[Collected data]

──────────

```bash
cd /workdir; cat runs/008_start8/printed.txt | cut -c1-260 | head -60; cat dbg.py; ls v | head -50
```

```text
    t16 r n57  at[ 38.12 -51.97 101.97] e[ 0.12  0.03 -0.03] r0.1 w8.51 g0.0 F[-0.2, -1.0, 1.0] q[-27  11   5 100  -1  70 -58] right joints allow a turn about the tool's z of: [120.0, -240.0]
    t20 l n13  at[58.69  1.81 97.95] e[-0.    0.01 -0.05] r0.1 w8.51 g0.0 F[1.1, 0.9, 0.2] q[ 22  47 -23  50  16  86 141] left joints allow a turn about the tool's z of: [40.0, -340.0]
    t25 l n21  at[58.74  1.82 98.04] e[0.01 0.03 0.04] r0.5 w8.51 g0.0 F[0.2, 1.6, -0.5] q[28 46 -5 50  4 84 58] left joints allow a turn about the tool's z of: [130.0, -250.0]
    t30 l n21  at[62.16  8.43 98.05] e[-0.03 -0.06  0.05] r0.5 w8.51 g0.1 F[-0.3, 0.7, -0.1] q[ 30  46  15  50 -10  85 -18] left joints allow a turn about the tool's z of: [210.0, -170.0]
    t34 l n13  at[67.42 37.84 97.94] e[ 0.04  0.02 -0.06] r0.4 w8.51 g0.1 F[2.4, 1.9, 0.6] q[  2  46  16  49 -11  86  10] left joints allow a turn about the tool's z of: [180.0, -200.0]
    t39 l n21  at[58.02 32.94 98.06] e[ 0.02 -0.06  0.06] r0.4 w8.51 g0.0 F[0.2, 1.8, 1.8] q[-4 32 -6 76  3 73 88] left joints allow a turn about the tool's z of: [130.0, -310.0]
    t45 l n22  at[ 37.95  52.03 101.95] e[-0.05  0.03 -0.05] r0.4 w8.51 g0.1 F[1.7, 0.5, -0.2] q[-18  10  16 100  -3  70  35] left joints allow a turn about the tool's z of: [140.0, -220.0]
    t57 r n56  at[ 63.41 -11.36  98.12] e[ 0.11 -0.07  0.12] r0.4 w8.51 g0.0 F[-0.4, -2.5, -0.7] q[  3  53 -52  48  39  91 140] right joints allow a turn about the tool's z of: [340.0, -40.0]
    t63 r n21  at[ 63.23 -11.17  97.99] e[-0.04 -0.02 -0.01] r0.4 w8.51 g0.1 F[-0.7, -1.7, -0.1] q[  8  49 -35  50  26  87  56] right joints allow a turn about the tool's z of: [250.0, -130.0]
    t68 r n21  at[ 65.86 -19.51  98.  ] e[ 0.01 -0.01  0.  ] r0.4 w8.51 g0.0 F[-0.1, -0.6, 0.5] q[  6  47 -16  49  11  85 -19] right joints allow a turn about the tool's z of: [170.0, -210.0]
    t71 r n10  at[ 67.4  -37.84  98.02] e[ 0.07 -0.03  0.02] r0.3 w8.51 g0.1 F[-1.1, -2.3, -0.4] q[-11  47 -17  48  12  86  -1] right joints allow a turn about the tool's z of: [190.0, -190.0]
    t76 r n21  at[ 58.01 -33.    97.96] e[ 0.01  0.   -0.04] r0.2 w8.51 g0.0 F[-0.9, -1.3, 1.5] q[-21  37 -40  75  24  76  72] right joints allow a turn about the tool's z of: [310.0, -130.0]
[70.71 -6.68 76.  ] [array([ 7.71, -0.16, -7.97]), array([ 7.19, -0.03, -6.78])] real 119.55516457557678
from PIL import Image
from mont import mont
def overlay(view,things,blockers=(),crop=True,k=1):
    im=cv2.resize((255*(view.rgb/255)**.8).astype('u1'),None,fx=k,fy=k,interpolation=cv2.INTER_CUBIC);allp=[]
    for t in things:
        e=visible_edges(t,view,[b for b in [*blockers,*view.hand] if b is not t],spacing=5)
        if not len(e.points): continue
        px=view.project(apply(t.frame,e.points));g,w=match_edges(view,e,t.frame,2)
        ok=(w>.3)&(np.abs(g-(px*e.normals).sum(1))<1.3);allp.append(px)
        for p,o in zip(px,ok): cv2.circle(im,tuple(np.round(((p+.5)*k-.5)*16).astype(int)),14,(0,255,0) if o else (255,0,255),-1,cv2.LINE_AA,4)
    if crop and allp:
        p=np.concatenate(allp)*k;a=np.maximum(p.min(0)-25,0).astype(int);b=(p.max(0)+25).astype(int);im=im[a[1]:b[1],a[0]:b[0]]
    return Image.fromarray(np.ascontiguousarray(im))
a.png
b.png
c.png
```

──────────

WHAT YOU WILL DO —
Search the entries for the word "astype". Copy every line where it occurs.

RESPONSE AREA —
    im=cv2.resize((255*(view.rgb/255)**.8).astype('u1'),None,fx=k,fy=k,interpolation=cv2.INTER_CUBIC);allp=[]
        for p,o in zip(px,ok): cv2.circle(im,tuple(np.round(((p+.5)*k-.5)*16).astype(int)),14,(0,255,0) if o else (255,0,255),-1,cv2.LINE_AA,4)
        p=np.concatenate(allp)*k;a=np.maximum(p.min(0)-25,0).astype(int);b=(p.max(0)+25).astype(int);im=im[a[1]:b[1],a[0]:b[0]]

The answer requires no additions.